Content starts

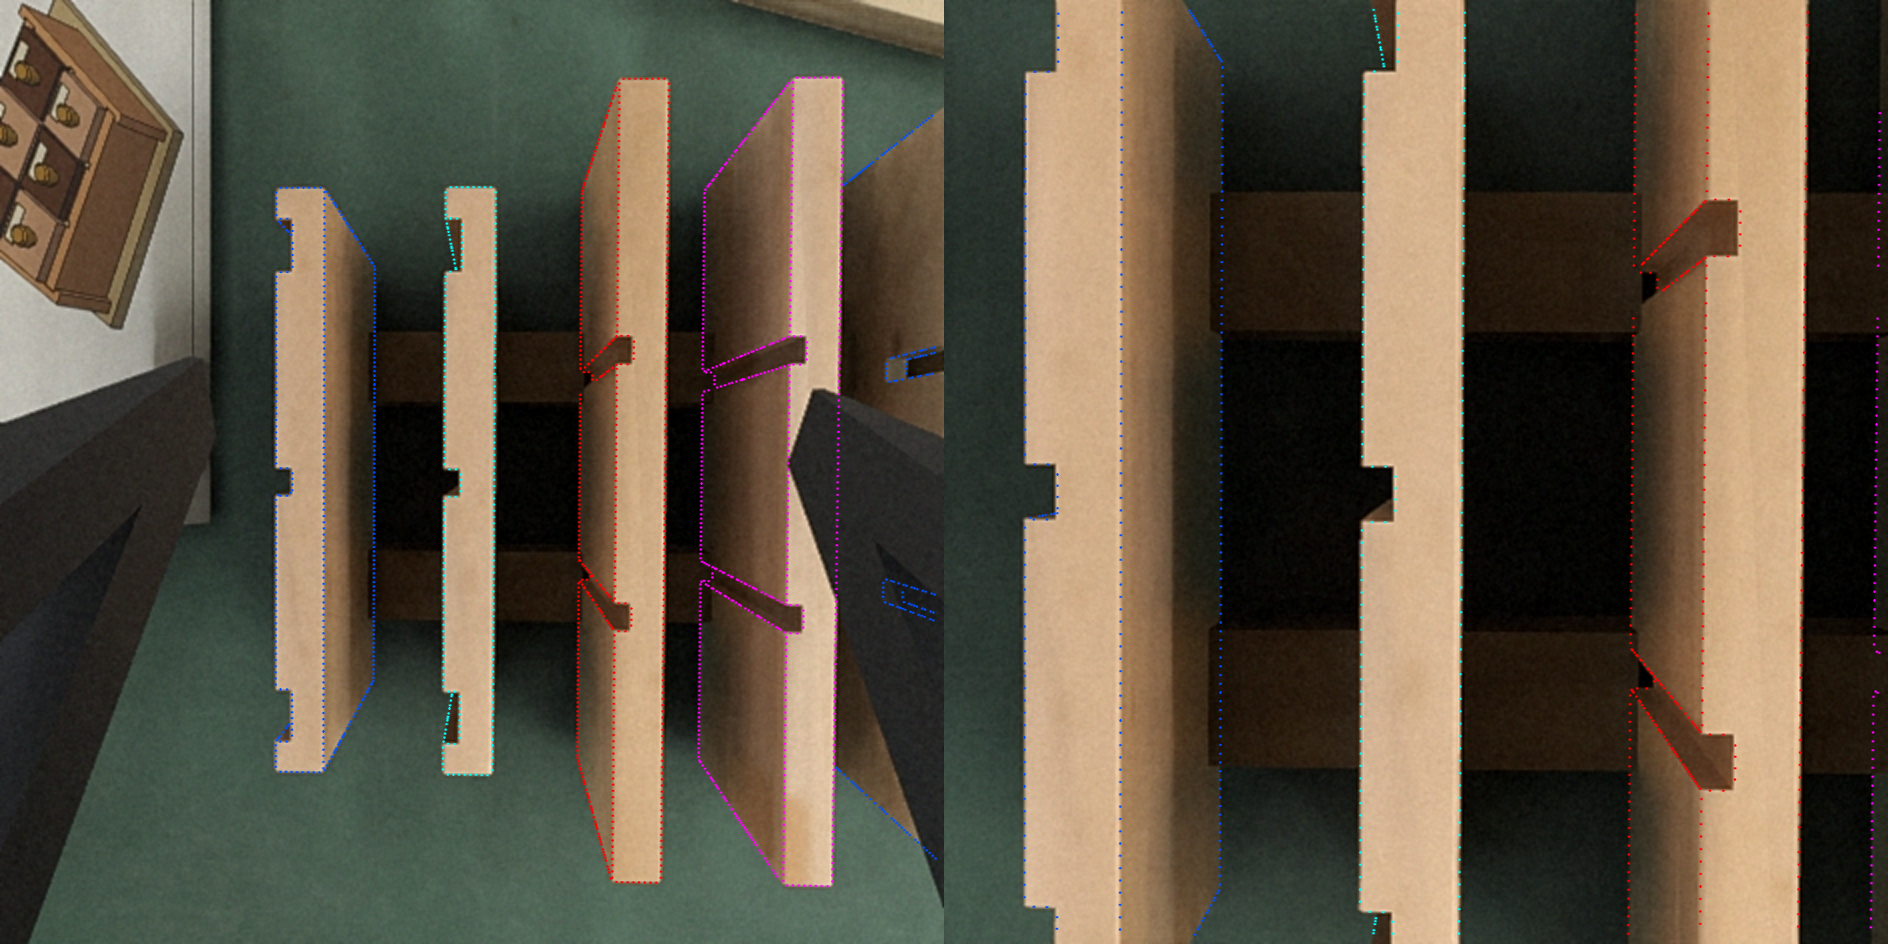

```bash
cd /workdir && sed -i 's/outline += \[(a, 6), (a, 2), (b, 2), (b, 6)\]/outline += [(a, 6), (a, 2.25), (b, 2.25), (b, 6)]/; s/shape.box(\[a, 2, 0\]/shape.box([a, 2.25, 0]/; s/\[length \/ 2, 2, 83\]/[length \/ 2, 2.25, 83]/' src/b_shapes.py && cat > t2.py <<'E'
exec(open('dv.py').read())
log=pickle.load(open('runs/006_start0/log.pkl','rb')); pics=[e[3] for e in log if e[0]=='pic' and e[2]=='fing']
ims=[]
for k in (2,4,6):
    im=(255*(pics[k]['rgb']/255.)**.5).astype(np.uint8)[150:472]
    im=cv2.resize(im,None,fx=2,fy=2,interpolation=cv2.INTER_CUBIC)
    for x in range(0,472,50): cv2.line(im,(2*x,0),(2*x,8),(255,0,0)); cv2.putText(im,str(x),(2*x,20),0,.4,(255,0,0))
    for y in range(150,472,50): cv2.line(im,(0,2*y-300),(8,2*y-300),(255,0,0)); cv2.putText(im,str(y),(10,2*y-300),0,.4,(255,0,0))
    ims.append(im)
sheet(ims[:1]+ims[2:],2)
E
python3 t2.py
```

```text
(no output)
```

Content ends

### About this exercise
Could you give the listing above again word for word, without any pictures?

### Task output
```bash
cd /workdir && sed -i 's/outline += \[(a, 6), (a, 2), (b, 2), (b, 6)\]/outline += [(a, 6), (a, 2.25), (b, 2.25), (b, 6)]/; s/shape.box(\[a, 2, 0\]/shape.box([a, 2.25, 0]/; s/\[length \/ 2, 2, 83\]/[length \/ 2, 2.25, 83]/' src/b_shapes.py && cat > t2.py <<'E'
exec(open('dv.py').read())
log=pickle.load(open('runs/006_start0/log.pkl','rb')); pics=[e[3] for e in log if e[0]=='pic' and e[2]=='fing']
ims=[]
for k in (2,4,6):
    im=(255*(pics[k]['rgb']/255.)**.5).astype(np.uint8)[150:472]
    im=cv2.resize(im,None,fx=2,fy=2,interpolation=cv2.INTER_CUBIC)
    for x in range(0,472,50): cv2.line(im,(2*x,0),(2*x,8),(255,0,0)); cv2.putText(im,str(x),(2*x,20),0,.4,(255,0,0))
    for y in range(150,472,50): cv2.line(im,(0,2*y-300),(8,2*y-300),(255,0,0)); cv2.putText(im,str(y),(10,2*y-300),0,.4,(255,0,0))
    ims.append(im)
sheet(ims[:1]+ims[2:],2)
E
python3 t2.py
```

```text
(no output)
```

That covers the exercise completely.